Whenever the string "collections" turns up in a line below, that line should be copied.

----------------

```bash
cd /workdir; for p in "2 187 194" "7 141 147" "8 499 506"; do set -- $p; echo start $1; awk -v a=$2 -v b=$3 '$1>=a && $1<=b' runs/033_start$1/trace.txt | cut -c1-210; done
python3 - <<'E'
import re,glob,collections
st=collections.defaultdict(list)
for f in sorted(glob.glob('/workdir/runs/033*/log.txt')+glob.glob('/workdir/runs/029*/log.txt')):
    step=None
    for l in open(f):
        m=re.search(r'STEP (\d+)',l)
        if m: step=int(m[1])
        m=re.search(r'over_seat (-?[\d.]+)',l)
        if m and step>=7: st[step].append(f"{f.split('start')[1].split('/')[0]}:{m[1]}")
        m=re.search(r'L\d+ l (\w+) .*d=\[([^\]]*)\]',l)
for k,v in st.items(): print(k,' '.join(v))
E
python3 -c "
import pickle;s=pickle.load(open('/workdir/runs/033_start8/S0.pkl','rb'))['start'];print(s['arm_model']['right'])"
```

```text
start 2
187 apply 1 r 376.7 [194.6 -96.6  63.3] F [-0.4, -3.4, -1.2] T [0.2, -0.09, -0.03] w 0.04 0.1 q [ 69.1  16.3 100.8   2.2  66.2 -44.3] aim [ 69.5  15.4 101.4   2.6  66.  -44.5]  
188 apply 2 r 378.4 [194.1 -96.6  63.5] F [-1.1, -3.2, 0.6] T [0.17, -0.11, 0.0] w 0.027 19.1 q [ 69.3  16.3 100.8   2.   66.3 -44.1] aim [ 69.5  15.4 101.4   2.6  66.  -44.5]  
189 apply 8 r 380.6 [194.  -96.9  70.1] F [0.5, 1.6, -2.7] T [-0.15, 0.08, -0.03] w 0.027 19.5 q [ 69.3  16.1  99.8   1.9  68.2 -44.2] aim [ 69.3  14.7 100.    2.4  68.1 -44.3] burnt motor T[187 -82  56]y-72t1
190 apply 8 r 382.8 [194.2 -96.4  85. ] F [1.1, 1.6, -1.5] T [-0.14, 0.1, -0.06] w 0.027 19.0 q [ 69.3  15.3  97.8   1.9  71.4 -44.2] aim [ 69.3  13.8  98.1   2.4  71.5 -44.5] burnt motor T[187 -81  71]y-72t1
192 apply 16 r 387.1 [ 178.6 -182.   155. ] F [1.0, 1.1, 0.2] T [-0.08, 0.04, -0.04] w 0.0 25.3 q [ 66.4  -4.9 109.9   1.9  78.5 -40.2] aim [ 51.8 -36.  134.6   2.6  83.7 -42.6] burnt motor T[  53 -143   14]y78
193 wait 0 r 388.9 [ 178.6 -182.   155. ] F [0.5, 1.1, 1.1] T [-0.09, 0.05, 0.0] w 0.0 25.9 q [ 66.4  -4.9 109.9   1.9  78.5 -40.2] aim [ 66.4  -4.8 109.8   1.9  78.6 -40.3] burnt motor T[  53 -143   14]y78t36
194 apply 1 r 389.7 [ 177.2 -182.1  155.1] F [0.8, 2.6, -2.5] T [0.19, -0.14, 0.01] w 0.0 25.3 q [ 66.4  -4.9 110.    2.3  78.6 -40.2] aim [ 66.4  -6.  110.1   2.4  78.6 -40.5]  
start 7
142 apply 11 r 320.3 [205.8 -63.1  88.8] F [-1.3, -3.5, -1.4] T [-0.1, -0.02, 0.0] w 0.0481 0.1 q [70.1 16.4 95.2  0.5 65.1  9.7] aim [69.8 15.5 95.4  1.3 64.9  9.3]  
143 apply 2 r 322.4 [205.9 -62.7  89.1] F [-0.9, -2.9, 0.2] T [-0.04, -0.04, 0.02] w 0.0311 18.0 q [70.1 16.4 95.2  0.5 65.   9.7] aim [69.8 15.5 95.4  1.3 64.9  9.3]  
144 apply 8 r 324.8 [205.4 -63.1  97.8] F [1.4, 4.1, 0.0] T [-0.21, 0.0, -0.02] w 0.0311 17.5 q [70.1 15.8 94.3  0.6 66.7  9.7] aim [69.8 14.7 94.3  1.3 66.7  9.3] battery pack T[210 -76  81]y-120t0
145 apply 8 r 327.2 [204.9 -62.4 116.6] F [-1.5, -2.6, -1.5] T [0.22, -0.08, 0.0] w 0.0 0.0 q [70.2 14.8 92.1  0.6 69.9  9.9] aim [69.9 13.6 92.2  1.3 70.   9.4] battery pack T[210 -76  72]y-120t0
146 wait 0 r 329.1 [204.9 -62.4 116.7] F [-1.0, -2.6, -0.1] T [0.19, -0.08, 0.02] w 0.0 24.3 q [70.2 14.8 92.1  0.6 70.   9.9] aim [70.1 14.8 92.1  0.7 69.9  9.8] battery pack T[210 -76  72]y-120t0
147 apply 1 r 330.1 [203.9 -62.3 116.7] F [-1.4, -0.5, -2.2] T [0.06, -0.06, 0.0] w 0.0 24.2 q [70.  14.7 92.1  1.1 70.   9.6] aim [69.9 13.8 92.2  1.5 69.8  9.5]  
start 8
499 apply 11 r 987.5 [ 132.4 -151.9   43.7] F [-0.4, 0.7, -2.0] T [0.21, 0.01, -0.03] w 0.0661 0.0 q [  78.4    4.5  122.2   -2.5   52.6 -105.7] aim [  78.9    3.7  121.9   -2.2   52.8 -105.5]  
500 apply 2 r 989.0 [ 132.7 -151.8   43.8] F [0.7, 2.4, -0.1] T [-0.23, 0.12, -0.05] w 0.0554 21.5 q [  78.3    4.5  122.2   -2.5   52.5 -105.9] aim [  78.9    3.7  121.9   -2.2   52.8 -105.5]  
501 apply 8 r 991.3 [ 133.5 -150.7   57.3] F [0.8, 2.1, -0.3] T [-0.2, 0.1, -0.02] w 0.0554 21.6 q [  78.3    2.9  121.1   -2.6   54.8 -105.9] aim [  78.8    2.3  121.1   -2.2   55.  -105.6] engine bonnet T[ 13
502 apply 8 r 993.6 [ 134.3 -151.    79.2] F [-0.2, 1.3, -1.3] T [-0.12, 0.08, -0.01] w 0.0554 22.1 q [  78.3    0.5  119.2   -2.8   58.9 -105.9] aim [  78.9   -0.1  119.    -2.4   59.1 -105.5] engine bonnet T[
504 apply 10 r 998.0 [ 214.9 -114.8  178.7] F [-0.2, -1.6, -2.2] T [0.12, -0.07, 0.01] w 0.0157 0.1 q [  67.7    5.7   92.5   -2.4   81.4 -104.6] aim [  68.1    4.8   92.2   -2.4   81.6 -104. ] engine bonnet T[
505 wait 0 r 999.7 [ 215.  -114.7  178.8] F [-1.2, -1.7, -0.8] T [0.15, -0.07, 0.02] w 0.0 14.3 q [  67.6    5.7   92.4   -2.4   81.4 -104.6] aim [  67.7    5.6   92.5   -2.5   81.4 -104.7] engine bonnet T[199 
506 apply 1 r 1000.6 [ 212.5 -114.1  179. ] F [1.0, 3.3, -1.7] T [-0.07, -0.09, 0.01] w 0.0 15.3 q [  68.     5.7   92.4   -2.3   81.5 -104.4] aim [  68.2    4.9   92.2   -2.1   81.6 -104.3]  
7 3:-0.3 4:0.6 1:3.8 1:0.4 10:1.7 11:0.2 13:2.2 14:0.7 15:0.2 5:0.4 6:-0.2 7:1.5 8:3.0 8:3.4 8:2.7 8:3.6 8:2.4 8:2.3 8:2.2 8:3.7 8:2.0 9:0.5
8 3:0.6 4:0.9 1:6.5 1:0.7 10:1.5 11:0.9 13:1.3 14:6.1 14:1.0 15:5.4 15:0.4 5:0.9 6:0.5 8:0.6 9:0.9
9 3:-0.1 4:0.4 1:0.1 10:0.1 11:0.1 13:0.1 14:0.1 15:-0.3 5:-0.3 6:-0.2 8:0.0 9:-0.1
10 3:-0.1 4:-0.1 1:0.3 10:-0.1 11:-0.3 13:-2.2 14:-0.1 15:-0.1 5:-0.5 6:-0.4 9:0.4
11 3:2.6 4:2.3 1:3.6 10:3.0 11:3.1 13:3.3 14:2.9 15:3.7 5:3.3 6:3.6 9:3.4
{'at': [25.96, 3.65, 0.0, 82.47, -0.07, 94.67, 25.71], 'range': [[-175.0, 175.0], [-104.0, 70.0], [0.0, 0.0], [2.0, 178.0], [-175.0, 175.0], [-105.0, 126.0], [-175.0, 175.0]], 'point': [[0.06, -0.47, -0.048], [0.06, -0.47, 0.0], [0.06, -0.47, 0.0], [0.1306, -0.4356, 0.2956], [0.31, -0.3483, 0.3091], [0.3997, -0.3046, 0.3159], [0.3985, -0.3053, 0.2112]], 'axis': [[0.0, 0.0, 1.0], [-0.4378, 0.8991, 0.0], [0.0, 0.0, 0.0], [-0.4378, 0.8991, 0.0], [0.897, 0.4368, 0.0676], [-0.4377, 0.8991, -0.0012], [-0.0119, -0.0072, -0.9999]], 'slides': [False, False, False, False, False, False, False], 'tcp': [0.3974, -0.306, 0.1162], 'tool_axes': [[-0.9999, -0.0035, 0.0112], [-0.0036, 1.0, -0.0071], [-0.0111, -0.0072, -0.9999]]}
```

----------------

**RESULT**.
import re,glob,collections
st=collections.defaultdict(list)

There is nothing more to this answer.